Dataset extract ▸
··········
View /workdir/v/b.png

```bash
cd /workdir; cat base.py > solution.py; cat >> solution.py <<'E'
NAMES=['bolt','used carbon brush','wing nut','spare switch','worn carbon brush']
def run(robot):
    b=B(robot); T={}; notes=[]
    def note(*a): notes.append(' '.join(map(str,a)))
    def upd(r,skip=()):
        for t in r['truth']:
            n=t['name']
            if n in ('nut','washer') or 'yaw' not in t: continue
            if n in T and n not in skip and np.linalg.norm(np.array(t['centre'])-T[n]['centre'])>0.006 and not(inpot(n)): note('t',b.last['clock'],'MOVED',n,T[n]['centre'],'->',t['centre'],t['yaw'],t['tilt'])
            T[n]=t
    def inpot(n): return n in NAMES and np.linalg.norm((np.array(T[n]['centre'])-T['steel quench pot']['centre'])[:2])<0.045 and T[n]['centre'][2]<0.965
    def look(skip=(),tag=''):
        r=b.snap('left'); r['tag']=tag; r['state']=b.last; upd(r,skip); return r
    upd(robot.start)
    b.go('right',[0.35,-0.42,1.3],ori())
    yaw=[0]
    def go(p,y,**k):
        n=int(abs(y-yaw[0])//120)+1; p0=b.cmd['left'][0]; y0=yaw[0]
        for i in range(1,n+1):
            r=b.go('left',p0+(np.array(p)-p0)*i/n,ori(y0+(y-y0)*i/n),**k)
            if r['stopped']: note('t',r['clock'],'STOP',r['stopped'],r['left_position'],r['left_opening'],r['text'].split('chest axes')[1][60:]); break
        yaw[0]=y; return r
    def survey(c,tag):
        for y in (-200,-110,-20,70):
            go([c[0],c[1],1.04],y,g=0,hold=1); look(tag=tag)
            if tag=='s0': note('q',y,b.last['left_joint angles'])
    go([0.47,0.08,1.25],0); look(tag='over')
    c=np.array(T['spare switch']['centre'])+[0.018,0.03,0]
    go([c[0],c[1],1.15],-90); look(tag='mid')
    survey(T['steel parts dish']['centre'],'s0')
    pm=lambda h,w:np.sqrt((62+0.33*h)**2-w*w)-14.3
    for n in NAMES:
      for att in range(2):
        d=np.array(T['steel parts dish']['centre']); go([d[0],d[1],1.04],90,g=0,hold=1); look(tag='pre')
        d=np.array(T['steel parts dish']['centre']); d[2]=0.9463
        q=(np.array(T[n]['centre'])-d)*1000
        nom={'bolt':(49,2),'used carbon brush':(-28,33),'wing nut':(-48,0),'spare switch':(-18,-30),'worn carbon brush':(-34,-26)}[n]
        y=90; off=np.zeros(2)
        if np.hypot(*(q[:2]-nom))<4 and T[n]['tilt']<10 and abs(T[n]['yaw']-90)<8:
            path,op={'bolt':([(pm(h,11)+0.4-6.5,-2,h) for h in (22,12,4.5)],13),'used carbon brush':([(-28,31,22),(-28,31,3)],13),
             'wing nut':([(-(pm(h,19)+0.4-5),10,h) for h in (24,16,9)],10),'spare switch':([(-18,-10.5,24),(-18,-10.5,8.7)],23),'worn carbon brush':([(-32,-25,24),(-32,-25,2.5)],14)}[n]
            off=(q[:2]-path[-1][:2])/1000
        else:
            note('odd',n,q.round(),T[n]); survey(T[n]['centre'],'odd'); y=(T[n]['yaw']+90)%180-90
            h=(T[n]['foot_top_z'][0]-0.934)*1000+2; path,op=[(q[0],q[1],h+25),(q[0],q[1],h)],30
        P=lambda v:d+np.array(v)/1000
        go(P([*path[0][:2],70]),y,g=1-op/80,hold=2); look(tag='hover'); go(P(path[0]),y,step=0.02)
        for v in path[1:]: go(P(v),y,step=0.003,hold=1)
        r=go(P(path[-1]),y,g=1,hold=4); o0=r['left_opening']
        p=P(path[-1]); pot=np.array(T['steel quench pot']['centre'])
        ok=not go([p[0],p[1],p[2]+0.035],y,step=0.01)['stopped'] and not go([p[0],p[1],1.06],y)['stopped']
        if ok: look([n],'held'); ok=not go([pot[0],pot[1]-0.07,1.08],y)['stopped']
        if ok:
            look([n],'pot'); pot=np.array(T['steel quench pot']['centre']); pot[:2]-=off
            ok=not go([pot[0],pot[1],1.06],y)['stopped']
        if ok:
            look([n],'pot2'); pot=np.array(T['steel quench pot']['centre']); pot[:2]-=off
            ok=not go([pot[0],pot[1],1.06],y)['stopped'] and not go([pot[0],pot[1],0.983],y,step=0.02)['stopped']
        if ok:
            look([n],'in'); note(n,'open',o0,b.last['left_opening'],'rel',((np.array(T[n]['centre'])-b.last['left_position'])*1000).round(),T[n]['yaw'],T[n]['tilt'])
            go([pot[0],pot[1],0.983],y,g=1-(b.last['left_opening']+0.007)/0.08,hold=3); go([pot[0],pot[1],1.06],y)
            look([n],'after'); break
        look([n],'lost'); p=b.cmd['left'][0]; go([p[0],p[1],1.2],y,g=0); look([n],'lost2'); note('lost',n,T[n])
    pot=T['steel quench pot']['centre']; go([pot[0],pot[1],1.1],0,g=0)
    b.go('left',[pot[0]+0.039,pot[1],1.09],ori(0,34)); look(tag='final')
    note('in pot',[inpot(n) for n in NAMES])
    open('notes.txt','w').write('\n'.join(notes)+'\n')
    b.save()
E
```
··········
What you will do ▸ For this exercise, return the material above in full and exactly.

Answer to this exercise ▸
View /workdir/v/b.png

```bash
cd /workdir; cat base.py > solution.py; cat >> solution.py <<'E'
NAMES=['bolt','used carbon brush','wing nut','spare switch','worn carbon brush']
def run(robot):
    b=B(robot); T={}; notes=[]
    def note(*a): notes.append(' '.join(map(str,a)))
    def upd(r,skip=()):
        for t in r['truth']:
            n=t['name']
            if n in ('nut','washer') or 'yaw' not in t: continue
            if n in T and n not in skip and np.linalg.norm(np.array(t['centre'])-T[n]['centre'])>0.006 and not(inpot(n)): note('t',b.last['clock'],'MOVED',n,T[n]['centre'],'->',t['centre'],t['yaw'],t['tilt'])
            T[n]=t
    def inpot(n): return n in NAMES and np.linalg.norm((np.array(T[n]['centre'])-T['steel quench pot']['centre'])[:2])<0.045 and T[n]['centre'][2]<0.965
    def look(skip=(),tag=''):
        r=b.snap('left'); r['tag']=tag; r['state']=b.last; upd(r,skip); return r
    upd(robot.start)
    b.go('right',[0.35,-0.42,1.3],ori())
    yaw=[0]
    def go(p,y,**k):
        n=int(abs(y-yaw[0])//120)+1; p0=b.cmd['left'][0]; y0=yaw[0]
        for i in range(1,n+1):
            r=b.go('left',p0+(np.array(p)-p0)*i/n,ori(y0+(y-y0)*i/n),**k)
            if r['stopped']: note('t',r['clock'],'STOP',r['stopped'],r['left_position'],r['left_opening'],r['text'].split('chest axes')[1][60:]); break
        yaw[0]=y; return r
    def survey(c,tag):
        for y in (-200,-110,-20,70):
            go([c[0],c[1],1.04],y,g=0,hold=1); look(tag=tag)
            if tag=='s0': note('q',y,b.last['left_joint angles'])
    go([0.47,0.08,1.25],0); look(tag='over')
    c=np.array(T['spare switch']['centre'])+[0.018,0.03,0]
    go([c[0],c[1],1.15],-90); look(tag='mid')
    survey(T['steel parts dish']['centre'],'s0')
    pm=lambda h,w:np.sqrt((62+0.33*h)**2-w*w)-14.3
    for n in NAMES:
      for att in range(2):
        d=np.array(T['steel parts dish']['centre']); go([d[0],d[1],1.04],90,g=0,hold=1); look(tag='pre')
        d=np.array(T['steel parts dish']['centre']); d[2]=0.9463
        q=(np.array(T[n]['centre'])-d)*1000
        nom={'bolt':(49,2),'used carbon brush':(-28,33),'wing nut':(-48,0),'spare switch':(-18,-30),'worn carbon brush':(-34,-26)}[n]
        y=90; off=np.zeros(2)
        if np.hypot(*(q[:2]-nom))<4 and T[n]['tilt']<10 and abs(T[n]['yaw']-90)<8:
            path,op={'bolt':([(pm(h,11)+0.4-6.5,-2,h) for h in (22,12,4.5)],13),'used carbon brush':([(-28,31,22),(-28,31,3)],13),
             'wing nut':([(-(pm(h,19)+0.4-5),10,h) for h in (24,16,9)],10),'spare switch':([(-18,-10.5,24),(-18,-10.5,8.7)],23),'worn carbon brush':([(-32,-25,24),(-32,-25,2.5)],14)}[n]
            off=(q[:2]-path[-1][:2])/1000
        else:
            note('odd',n,q.round(),T[n]); survey(T[n]['centre'],'odd'); y=(T[n]['yaw']+90)%180-90
            h=(T[n]['foot_top_z'][0]-0.934)*1000+2; path,op=[(q[0],q[1],h+25),(q[0],q[1],h)],30
        P=lambda v:d+np.array(v)/1000
        go(P([*path[0][:2],70]),y,g=1-op/80,hold=2); look(tag='hover'); go(P(path[0]),y,step=0.02)
        for v in path[1:]: go(P(v),y,step=0.003,hold=1)
        r=go(P(path[-1]),y,g=1,hold=4); o0=r['left_opening']
        p=P(path[-1]); pot=np.array(T['steel quench pot']['centre'])
        ok=not go([p[0],p[1],p[2]+0.035],y,step=0.01)['stopped'] and not go([p[0],p[1],1.06],y)['stopped']
        if ok: look([n],'held'); ok=not go([pot[0],pot[1]-0.07,1.08],y)['stopped']
        if ok:
            look([n],'pot'); pot=np.array(T['steel quench pot']['centre']); pot[:2]-=off
            ok=not go([pot[0],pot[1],1.06],y)['stopped']
        if ok:
            look([n],'pot2'); pot=np.array(T['steel quench pot']['centre']); pot[:2]-=off
            ok=not go([pot[0],pot[1],1.06],y)['stopped'] and not go([pot[0],pot[1],0.983],y,step=0.02)['stopped']
        if ok:
            look([n],'in'); note(n,'open',o0,b.last['left_opening'],'rel',((np.array(T[n]['centre'])-b.last['left_position'])*1000).round(),T[n]['yaw'],T[n]['tilt'])
            go([pot[0],pot[1],0.983],y,g=1-(b.last['left_opening']+0.007)/0.08,hold=3); go([pot[0],pot[1],1.06],y)
            look([n],'after'); break
        look([n],'lost'); p=b.cmd['left'][0]; go([p[0],p[1],1.2],y,g=0); look([n],'lost2'); note('lost',n,T[n])
    pot=T['steel quench pot']['centre']; go([pot[0],pot[1],1.1],0,g=0)
    b.go('left',[pot[0]+0.039,pot[1],1.09],ori(0,34)); look(tag='final')
    note('in pot',[inpot(n) for n in NAMES])
    open('notes.txt','w').write('\n'.join(notes)+'\n')
    b.save()
E
```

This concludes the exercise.